Andrea: Die kostbaren Menschen, mit denen wir an so vielen Ecken in Aufderhöhe so viel Schönes erleben durften. Und meinen Lieblingsplatz an der Kirchentür, wenn ich sonntags die Gottesdienst-Besucher begrüßen durfte.

Burkhard: Die herrliche Umgebung, die Nähe zum Wald und das Privileg, immer mittendrin zu sein. Und die vielen guten Begegnungen im Stadtteil durch den Küsterdienst, aber auch den Pflegedienst.

Ein Blick nach vorn: Warum zieht Ihr ausgerechnet nach Minden?

Andrea: Dort lebt meine 87-jährige Mutter. Zu ihr haben wir ein sehr enges Verhältnis.  Und direkt nebenan gehört uns ein vererbtes schönes Haus…

Burkhard:  ...das fast an ein Naturschutzgebiet grenzt. Dort ziehen wir jetzt ein. Die evangelikal geprägte Lutherische Kirchengemeinde vor Ort mit ähnlicher Genetik wie Rupelrath kennen wir auch  schon.

Andrea: Dort bin ich bereits in einem Hauskreis. Außerdem leben einige meiner Verwandten in Minden und Umgebung – wir werden also erwartet.

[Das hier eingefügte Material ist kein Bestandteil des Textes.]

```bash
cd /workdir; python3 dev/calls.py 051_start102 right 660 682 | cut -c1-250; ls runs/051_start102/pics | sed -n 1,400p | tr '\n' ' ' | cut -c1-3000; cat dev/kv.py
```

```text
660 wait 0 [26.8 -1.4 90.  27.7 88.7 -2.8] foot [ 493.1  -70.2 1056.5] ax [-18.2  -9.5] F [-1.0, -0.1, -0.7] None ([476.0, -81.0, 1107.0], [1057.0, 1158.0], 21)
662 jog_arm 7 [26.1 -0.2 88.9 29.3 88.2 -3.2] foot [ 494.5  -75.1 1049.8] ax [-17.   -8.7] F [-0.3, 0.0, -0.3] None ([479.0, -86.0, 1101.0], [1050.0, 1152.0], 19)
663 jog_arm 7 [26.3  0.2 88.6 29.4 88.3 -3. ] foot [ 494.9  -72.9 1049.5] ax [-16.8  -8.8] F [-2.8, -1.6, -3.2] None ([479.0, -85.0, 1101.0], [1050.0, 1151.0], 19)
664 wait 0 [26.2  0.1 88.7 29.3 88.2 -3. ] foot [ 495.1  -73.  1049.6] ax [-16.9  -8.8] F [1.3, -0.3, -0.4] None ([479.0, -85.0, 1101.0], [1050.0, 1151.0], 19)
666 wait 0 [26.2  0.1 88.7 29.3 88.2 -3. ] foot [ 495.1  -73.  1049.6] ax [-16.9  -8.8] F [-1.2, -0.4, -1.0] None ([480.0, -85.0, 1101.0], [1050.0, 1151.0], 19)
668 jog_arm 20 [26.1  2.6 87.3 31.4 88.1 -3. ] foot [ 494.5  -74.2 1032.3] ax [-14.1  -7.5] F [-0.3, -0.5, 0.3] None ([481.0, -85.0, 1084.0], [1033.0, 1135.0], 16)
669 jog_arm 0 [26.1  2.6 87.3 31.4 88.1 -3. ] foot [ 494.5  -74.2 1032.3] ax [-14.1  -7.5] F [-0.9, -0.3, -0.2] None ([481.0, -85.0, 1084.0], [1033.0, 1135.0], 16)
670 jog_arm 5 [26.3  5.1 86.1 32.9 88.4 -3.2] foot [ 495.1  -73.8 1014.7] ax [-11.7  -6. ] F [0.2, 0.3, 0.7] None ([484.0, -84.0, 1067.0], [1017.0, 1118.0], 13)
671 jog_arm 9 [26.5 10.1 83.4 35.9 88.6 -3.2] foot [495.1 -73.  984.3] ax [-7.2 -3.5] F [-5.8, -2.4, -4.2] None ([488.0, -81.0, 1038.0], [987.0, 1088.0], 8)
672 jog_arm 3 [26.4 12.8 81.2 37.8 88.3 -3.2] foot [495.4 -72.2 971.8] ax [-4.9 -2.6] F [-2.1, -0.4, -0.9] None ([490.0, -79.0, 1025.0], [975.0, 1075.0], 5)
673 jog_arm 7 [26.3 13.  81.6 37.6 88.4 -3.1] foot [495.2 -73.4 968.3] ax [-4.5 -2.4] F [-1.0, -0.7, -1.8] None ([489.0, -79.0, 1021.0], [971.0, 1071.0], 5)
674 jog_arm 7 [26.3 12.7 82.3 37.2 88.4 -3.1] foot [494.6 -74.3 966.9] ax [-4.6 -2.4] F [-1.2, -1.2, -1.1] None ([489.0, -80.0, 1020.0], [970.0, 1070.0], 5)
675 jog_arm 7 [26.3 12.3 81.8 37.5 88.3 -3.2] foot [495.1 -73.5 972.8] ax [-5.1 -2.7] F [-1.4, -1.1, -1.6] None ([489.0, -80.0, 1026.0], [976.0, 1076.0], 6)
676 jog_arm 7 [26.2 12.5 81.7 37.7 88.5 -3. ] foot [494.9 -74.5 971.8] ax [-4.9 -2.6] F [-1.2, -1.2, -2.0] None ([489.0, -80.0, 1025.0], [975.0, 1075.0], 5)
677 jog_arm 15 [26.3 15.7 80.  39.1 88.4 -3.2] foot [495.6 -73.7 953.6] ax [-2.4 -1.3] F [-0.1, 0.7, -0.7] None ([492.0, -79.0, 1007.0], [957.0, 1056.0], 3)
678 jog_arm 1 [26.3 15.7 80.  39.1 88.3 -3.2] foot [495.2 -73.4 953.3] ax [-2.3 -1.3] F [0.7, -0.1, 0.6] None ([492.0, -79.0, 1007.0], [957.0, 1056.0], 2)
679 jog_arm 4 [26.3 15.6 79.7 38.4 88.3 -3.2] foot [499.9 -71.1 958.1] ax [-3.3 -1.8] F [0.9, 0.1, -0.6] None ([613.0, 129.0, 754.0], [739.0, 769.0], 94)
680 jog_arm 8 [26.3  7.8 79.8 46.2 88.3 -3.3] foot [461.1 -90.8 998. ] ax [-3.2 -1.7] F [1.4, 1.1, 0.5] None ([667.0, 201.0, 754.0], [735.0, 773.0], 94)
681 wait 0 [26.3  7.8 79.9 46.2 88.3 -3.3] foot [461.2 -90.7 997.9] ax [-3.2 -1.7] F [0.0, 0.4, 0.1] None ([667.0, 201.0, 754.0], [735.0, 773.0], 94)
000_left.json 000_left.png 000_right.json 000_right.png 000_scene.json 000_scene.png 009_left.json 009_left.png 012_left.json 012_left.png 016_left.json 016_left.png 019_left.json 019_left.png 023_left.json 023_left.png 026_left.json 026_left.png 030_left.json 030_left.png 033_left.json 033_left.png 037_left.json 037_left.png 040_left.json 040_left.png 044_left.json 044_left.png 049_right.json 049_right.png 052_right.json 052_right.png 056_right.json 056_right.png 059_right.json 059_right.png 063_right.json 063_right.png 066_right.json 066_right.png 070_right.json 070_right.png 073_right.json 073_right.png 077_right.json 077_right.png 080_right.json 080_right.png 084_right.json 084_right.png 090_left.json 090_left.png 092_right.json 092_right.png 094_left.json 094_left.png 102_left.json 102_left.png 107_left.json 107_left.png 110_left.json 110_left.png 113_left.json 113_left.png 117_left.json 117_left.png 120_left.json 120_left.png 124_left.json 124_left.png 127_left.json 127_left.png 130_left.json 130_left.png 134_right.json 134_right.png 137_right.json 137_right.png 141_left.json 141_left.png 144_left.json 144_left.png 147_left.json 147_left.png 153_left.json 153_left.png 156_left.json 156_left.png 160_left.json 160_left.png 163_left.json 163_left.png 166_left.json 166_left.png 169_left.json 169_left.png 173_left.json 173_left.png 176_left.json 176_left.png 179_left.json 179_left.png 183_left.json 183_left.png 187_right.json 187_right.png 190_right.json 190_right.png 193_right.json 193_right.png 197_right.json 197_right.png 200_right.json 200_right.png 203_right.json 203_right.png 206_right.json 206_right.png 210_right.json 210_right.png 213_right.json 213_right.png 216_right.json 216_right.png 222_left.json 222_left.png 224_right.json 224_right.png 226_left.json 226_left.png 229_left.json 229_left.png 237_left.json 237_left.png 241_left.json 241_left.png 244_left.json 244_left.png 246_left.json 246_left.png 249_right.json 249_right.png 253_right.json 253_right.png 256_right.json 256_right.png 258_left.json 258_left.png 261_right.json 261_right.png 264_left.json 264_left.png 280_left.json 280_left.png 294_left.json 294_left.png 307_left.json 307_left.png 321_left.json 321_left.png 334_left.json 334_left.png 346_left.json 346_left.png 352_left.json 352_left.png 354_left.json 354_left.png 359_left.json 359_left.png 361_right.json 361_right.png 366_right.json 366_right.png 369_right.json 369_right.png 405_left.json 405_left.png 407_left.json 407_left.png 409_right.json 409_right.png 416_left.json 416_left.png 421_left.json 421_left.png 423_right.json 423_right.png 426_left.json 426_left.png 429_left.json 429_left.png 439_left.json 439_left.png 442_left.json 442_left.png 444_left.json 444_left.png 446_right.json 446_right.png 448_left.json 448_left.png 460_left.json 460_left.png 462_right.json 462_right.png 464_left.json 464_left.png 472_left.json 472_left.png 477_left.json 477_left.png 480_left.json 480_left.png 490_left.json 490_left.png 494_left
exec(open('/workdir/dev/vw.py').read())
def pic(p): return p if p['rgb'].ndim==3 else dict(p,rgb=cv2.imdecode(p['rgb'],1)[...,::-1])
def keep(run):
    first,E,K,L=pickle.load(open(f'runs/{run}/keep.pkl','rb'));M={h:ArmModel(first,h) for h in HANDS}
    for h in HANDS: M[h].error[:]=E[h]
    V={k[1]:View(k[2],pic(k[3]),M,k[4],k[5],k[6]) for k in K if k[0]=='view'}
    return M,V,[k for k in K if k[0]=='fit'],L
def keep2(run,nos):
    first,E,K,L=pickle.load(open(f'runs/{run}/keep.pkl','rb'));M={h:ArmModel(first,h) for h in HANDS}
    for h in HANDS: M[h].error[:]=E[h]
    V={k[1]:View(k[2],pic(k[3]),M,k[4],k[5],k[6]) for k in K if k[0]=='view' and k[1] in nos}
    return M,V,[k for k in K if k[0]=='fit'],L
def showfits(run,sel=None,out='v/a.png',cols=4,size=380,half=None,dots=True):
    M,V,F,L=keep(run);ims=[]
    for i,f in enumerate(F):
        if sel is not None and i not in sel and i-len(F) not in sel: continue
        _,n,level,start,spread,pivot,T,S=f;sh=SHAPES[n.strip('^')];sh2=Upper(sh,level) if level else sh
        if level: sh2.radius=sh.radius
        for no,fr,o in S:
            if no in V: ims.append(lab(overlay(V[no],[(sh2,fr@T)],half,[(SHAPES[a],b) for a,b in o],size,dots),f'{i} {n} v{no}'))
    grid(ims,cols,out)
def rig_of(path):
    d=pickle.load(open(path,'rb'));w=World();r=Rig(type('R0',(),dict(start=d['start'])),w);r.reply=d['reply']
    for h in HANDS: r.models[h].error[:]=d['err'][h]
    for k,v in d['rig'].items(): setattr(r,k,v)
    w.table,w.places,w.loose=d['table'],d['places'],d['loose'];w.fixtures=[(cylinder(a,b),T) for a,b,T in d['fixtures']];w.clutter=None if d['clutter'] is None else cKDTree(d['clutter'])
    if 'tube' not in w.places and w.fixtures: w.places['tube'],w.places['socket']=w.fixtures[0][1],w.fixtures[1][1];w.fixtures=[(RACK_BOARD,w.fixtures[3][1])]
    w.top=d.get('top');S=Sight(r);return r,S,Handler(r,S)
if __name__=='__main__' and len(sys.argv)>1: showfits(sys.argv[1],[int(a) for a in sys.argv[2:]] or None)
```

Das ist Gottes Handschrift in unserem Leben!

Und was wünscht Ihr uns in Rupelrath zum Abschied?

Andrea: Dass sich die Gemeinde weiterhin an Gott orientiert. Dass sie ihre Vielfalt bewahrt, was die Generationen und Gaben betrifft. Dass sie weiterhin ganz hohe Erwartungen in Gott setzt und erlebt, dass ER treu und gnädig ist und bleibt.

Burkhard: Ich wünsche Rupelrath, dass man sich des Segens bewusst ist, der hier schon auf so vielfältige Weise erlebbar wurde und wird. Ich glaube, Gott hat einen Narren an dieser Gemeinde gefressen!

Herzlichen Dank für das Gespräch, Ihr Lieben – und Gottes Segen für Euch und durch Euch in Eurer neuen Heimat!